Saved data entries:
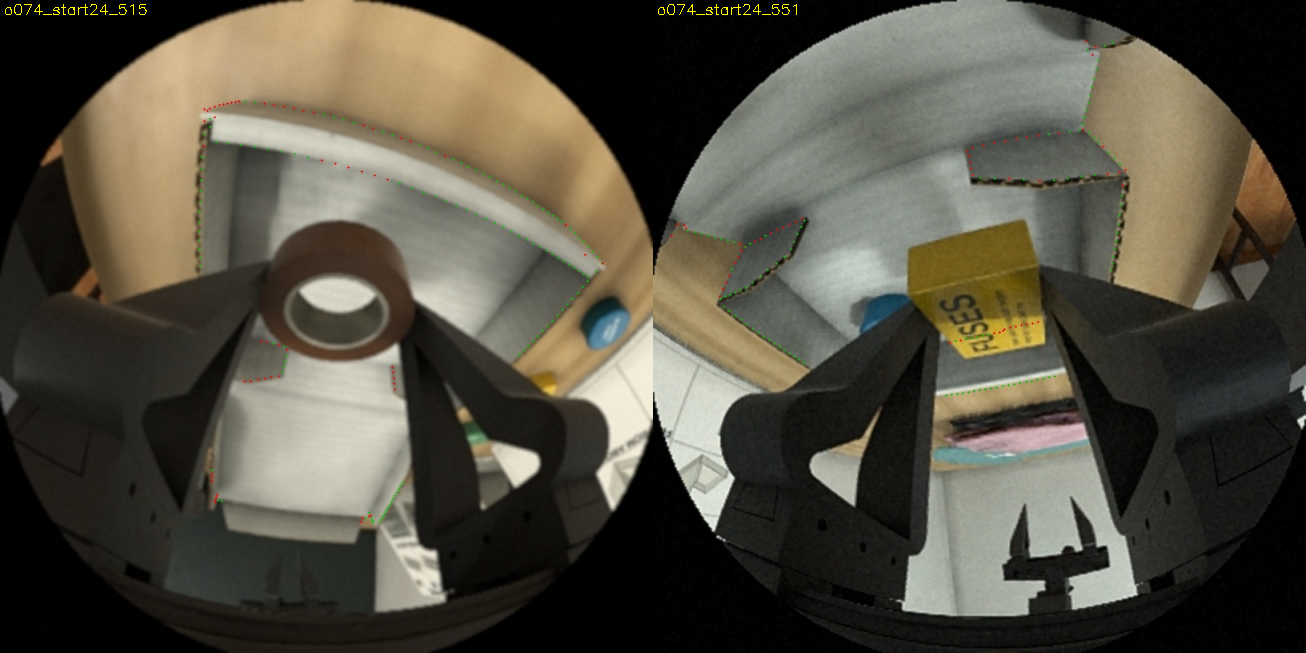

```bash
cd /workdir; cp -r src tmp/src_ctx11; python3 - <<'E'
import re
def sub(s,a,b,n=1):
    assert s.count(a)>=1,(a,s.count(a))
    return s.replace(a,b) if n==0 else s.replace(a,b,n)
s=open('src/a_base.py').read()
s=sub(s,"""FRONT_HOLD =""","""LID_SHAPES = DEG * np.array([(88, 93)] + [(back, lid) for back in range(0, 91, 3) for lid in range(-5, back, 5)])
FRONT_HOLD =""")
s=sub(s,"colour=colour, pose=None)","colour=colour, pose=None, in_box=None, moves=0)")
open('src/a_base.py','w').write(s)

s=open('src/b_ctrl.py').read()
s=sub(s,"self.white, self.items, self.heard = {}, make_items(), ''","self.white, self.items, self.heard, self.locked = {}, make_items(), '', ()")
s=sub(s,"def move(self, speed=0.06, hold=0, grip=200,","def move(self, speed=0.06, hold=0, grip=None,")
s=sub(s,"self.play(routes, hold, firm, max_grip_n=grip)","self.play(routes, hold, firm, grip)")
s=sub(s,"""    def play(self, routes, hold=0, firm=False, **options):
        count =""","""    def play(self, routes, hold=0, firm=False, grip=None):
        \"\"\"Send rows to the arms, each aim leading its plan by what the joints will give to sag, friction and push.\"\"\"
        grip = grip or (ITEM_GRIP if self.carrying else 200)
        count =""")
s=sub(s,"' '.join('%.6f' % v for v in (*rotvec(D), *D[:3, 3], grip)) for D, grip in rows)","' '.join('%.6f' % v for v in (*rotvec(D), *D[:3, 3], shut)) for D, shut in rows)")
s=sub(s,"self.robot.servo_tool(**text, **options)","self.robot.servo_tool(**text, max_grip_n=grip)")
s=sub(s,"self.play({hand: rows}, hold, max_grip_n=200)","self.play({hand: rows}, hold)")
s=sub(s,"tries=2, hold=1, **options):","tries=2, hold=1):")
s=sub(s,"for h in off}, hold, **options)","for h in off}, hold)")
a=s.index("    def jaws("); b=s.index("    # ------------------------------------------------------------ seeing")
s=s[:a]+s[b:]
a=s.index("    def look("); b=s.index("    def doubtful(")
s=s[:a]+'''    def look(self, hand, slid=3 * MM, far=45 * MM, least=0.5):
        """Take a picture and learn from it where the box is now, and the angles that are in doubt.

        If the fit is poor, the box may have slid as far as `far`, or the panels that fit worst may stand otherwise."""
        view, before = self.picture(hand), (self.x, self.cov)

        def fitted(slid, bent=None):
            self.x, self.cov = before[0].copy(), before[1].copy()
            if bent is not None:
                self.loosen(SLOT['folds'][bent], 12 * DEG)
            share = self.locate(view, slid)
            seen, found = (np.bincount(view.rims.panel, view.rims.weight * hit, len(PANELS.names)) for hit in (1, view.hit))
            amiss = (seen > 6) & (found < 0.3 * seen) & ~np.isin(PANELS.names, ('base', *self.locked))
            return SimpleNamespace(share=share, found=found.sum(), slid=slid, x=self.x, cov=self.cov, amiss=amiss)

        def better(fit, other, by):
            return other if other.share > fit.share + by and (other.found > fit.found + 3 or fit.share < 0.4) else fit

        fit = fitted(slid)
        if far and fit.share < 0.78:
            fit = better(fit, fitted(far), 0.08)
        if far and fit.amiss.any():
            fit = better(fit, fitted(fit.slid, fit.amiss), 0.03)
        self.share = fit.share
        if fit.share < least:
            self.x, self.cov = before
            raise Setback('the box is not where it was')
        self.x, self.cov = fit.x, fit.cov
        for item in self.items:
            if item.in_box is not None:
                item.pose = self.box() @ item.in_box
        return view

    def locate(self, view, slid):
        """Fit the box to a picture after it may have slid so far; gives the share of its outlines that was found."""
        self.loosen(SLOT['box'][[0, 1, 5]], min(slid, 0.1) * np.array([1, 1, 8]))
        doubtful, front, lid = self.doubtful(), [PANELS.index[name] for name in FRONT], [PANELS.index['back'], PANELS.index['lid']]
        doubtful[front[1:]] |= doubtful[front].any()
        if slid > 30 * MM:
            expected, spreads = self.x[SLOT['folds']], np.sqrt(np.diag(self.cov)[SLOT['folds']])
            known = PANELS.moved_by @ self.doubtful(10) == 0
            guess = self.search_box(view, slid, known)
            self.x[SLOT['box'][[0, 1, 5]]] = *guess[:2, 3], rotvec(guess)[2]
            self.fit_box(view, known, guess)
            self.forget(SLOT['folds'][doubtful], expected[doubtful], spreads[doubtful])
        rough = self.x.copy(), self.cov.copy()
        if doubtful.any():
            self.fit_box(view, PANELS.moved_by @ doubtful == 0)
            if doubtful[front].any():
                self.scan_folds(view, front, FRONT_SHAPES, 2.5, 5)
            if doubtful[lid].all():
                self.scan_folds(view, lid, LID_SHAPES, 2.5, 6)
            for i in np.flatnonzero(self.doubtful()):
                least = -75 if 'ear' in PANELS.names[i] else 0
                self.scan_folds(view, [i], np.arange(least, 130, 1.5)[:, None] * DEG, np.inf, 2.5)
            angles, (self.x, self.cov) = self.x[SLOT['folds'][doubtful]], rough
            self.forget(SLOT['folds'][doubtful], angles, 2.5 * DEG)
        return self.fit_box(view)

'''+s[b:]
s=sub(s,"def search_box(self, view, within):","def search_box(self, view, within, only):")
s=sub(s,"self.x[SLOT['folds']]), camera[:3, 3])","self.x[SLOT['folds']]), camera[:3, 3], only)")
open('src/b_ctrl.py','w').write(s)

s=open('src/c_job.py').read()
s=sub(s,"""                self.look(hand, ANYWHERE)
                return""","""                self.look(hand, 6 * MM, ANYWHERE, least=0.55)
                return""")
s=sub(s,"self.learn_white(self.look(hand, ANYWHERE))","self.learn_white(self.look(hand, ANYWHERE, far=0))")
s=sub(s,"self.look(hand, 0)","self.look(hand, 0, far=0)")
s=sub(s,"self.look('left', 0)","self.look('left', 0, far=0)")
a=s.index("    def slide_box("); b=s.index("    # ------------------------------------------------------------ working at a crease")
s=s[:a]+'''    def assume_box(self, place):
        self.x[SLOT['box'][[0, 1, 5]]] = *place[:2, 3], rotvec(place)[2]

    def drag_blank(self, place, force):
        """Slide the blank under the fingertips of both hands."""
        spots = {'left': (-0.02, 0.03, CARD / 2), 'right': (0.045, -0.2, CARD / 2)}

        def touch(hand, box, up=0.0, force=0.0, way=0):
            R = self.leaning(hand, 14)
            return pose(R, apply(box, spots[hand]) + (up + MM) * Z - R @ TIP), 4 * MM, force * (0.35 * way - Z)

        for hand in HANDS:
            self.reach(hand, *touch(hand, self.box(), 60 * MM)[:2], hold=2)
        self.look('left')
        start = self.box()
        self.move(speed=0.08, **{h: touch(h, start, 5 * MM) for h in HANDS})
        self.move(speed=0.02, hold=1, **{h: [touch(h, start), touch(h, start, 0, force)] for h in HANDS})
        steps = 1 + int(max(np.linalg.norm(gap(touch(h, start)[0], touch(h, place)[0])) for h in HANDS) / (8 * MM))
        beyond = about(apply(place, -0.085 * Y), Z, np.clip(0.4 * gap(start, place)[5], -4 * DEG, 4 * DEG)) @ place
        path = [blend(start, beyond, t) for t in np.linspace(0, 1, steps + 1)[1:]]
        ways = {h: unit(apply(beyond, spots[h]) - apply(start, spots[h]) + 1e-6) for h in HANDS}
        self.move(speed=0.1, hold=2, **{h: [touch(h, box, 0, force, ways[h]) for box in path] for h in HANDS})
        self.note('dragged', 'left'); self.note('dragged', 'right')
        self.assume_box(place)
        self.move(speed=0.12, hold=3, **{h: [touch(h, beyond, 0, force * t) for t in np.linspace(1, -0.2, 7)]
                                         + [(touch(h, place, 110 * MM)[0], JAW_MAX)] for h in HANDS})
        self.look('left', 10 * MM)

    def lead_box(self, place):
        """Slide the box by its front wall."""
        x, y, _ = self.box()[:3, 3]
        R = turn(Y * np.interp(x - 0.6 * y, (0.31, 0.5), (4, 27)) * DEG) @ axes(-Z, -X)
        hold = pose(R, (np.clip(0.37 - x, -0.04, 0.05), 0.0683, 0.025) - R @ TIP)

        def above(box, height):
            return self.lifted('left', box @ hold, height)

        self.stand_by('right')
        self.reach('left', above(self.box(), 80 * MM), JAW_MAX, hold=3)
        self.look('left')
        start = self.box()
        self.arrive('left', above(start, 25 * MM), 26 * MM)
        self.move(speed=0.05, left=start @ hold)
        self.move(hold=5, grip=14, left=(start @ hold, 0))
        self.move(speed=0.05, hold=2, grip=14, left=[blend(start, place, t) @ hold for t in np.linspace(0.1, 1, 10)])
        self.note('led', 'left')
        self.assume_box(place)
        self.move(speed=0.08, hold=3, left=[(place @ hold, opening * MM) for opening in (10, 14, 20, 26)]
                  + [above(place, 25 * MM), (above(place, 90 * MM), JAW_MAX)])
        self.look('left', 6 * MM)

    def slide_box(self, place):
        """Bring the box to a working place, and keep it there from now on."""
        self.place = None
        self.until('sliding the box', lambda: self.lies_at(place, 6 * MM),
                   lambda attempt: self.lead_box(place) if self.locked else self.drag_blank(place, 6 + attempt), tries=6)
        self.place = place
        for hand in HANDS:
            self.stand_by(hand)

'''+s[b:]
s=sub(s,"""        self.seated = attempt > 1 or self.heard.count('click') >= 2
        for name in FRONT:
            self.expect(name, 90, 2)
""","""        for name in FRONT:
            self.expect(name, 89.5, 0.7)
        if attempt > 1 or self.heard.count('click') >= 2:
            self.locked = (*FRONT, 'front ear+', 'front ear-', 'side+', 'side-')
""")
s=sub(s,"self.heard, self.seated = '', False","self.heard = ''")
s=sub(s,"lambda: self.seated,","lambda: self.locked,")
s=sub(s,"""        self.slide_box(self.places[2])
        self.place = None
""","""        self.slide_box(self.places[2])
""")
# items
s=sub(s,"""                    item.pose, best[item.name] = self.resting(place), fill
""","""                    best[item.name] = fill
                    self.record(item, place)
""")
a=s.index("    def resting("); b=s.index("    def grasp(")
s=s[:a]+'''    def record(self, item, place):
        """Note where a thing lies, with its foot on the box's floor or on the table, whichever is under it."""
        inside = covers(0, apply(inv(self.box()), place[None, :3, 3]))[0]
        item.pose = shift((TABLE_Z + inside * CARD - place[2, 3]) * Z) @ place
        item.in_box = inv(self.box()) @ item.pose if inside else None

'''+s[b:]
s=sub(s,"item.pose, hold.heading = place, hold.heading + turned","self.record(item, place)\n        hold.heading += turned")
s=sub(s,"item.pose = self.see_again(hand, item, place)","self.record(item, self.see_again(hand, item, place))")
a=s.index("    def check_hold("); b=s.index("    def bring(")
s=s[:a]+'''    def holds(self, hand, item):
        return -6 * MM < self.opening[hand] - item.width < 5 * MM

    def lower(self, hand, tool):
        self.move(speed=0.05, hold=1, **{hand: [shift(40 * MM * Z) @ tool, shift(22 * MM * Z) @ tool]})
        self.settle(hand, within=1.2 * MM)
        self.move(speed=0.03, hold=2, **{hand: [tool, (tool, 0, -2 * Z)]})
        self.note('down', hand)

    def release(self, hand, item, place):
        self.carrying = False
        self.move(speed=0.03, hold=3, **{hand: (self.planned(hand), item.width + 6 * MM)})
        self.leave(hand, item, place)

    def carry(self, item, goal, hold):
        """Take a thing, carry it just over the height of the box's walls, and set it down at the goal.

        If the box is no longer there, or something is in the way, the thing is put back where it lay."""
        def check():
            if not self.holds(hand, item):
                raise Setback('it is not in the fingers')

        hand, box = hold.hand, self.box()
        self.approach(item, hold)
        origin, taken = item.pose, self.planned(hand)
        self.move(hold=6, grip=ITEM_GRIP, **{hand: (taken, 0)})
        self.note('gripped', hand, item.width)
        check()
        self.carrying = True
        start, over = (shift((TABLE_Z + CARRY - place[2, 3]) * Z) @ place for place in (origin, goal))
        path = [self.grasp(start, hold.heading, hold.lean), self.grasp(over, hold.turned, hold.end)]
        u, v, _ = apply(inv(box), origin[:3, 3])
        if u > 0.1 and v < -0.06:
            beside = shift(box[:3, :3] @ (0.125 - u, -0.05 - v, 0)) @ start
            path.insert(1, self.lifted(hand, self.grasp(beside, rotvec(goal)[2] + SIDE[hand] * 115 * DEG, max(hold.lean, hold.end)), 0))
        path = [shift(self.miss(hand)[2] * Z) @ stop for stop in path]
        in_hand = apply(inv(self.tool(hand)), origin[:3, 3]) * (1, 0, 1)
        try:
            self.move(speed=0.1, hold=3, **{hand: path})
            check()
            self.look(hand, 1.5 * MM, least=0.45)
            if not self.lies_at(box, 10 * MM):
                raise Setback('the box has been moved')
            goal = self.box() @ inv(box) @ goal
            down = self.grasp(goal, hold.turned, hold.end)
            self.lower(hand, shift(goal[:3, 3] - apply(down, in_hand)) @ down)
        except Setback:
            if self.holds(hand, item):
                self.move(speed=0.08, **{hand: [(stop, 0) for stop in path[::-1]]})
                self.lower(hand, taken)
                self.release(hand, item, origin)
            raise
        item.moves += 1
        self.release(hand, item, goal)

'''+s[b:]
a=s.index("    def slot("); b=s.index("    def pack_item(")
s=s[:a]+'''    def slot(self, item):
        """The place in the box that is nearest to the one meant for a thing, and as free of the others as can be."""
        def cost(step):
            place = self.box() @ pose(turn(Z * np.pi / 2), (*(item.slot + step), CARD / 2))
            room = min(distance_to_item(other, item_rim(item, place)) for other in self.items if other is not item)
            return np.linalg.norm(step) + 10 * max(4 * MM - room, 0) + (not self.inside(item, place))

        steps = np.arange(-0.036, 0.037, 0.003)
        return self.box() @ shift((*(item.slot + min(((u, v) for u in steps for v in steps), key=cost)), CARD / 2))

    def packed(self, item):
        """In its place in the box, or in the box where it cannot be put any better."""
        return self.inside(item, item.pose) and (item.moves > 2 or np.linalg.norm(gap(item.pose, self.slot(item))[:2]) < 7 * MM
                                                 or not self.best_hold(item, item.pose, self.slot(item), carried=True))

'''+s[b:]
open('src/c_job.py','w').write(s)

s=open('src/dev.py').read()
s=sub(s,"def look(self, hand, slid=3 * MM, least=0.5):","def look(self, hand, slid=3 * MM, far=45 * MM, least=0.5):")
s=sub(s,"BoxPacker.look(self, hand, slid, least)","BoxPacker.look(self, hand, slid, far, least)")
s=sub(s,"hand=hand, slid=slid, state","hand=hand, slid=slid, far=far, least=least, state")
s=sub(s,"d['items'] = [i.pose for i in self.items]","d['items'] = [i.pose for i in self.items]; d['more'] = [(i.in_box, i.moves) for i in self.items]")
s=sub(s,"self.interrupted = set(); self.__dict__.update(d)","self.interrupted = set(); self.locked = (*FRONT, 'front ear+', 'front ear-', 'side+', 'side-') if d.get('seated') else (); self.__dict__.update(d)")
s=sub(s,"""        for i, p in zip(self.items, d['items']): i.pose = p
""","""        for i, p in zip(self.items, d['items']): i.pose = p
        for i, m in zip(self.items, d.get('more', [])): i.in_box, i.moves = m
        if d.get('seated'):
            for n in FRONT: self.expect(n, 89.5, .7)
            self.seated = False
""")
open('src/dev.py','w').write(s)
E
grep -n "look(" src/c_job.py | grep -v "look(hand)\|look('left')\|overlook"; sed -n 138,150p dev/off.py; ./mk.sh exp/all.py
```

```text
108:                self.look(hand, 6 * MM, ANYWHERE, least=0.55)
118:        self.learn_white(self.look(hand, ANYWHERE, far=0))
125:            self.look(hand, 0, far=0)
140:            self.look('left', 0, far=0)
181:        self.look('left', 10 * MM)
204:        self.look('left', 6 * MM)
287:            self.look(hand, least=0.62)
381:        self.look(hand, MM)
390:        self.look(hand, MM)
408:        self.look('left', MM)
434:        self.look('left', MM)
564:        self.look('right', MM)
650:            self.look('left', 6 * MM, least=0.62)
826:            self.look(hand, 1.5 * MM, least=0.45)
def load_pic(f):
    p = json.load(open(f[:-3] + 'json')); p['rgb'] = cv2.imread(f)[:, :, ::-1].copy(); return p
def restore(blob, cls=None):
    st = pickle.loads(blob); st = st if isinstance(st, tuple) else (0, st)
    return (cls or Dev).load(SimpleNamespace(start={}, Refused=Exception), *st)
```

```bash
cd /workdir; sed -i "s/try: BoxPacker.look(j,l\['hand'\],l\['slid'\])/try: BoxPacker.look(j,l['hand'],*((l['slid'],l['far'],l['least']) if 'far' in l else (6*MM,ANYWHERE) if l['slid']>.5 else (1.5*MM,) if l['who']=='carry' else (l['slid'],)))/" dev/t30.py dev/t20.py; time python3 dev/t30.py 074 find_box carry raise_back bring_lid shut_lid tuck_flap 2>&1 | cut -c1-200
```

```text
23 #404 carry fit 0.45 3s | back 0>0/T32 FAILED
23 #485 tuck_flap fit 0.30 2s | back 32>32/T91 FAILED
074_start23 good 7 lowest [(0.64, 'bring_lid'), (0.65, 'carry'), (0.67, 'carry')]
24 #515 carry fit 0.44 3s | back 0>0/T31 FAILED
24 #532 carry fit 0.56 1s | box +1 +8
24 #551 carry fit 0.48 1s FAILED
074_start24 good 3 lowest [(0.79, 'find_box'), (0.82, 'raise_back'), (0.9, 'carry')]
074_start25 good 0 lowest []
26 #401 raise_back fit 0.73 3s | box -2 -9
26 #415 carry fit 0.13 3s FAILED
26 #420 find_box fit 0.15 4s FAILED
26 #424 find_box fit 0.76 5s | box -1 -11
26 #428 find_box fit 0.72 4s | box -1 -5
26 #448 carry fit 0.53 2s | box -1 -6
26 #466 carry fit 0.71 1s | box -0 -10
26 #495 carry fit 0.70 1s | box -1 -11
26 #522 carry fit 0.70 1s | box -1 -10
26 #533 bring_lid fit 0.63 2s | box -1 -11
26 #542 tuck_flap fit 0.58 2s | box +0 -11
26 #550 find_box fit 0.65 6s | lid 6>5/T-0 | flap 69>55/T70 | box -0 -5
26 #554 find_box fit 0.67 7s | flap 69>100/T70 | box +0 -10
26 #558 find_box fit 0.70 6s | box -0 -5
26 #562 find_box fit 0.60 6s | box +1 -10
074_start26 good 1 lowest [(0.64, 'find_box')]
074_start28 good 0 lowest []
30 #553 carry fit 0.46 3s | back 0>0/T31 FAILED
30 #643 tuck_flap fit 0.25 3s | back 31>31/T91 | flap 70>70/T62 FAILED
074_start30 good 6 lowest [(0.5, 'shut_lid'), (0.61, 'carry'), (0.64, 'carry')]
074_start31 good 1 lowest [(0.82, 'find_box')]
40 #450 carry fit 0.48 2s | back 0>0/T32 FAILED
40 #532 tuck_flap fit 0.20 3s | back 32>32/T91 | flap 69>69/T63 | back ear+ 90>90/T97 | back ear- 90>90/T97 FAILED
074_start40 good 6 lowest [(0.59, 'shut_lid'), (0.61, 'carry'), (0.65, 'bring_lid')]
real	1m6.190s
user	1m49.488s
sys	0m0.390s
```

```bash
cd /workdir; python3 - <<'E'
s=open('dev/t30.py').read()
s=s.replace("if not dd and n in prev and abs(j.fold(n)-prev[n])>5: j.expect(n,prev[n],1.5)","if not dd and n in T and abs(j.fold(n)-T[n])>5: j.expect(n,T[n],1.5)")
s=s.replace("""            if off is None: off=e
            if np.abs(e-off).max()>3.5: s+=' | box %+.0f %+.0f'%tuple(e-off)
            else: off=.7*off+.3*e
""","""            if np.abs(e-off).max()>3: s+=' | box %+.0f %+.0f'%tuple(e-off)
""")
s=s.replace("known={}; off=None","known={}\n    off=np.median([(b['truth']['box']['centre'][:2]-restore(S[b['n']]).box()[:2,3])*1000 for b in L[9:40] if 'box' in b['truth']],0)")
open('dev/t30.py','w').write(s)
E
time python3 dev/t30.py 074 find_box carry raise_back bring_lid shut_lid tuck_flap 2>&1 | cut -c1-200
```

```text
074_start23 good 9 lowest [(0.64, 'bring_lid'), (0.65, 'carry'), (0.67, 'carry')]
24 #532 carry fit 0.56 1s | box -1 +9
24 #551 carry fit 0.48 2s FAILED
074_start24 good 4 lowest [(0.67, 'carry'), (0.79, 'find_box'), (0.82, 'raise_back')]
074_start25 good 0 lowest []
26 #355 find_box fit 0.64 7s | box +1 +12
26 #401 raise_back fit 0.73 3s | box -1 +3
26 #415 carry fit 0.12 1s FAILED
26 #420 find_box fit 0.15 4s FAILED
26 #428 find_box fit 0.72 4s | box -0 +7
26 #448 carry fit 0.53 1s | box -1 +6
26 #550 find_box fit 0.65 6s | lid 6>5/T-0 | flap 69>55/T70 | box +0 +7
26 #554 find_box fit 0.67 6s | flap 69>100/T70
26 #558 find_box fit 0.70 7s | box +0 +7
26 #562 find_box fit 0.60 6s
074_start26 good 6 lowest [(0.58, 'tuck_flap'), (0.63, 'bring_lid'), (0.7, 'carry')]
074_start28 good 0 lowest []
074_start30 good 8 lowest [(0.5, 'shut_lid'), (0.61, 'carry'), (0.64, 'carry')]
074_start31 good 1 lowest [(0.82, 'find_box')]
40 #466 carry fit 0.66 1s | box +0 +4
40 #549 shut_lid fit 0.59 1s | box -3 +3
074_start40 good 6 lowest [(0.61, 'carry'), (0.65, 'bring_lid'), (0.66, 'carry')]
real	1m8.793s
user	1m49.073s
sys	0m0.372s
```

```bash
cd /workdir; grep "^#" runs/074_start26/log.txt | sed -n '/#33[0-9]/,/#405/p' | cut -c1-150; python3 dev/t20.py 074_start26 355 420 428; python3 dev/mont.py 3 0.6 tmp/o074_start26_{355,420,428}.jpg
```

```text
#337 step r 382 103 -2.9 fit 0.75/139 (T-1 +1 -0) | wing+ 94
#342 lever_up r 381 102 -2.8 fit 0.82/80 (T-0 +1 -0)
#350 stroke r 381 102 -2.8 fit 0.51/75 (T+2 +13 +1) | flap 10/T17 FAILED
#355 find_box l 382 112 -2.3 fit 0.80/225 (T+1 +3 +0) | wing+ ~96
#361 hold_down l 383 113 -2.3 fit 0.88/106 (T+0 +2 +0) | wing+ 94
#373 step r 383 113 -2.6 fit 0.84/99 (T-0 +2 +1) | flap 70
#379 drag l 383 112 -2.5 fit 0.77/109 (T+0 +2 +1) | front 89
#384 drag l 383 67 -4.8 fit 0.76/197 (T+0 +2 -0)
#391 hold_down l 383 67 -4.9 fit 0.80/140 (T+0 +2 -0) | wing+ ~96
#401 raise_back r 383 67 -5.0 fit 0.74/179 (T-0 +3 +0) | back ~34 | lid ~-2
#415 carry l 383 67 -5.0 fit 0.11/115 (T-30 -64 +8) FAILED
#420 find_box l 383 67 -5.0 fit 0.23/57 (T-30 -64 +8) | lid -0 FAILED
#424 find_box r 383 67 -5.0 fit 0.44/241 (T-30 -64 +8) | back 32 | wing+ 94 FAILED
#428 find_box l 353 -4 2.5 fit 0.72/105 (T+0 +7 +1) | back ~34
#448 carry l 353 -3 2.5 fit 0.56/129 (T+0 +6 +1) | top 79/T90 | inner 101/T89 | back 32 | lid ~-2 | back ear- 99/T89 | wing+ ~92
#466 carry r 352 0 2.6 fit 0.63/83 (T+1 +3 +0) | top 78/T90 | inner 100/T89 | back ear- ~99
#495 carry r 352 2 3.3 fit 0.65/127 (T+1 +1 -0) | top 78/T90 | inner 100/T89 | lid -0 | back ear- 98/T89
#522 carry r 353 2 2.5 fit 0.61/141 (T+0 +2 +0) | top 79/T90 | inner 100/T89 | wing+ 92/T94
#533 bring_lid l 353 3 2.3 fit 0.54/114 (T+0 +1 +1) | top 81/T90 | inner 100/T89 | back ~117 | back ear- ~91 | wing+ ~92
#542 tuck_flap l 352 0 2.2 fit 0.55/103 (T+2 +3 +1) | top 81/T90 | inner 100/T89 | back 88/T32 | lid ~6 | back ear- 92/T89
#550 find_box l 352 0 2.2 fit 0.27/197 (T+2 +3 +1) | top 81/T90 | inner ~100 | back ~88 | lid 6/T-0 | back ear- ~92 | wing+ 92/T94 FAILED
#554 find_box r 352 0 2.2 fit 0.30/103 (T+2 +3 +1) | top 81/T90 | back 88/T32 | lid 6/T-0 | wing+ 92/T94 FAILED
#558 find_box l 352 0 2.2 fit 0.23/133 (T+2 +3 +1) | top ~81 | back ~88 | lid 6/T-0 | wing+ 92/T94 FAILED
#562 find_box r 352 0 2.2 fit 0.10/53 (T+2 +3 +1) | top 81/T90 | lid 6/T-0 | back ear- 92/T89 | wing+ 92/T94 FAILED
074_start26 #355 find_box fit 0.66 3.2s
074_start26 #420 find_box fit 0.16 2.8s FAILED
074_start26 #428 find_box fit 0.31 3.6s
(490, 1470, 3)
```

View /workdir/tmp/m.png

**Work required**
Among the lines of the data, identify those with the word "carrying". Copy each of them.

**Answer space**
        grip = grip or (ITEM_GRIP if self.carrying else 200)
        self.carrying = False
        self.carrying = True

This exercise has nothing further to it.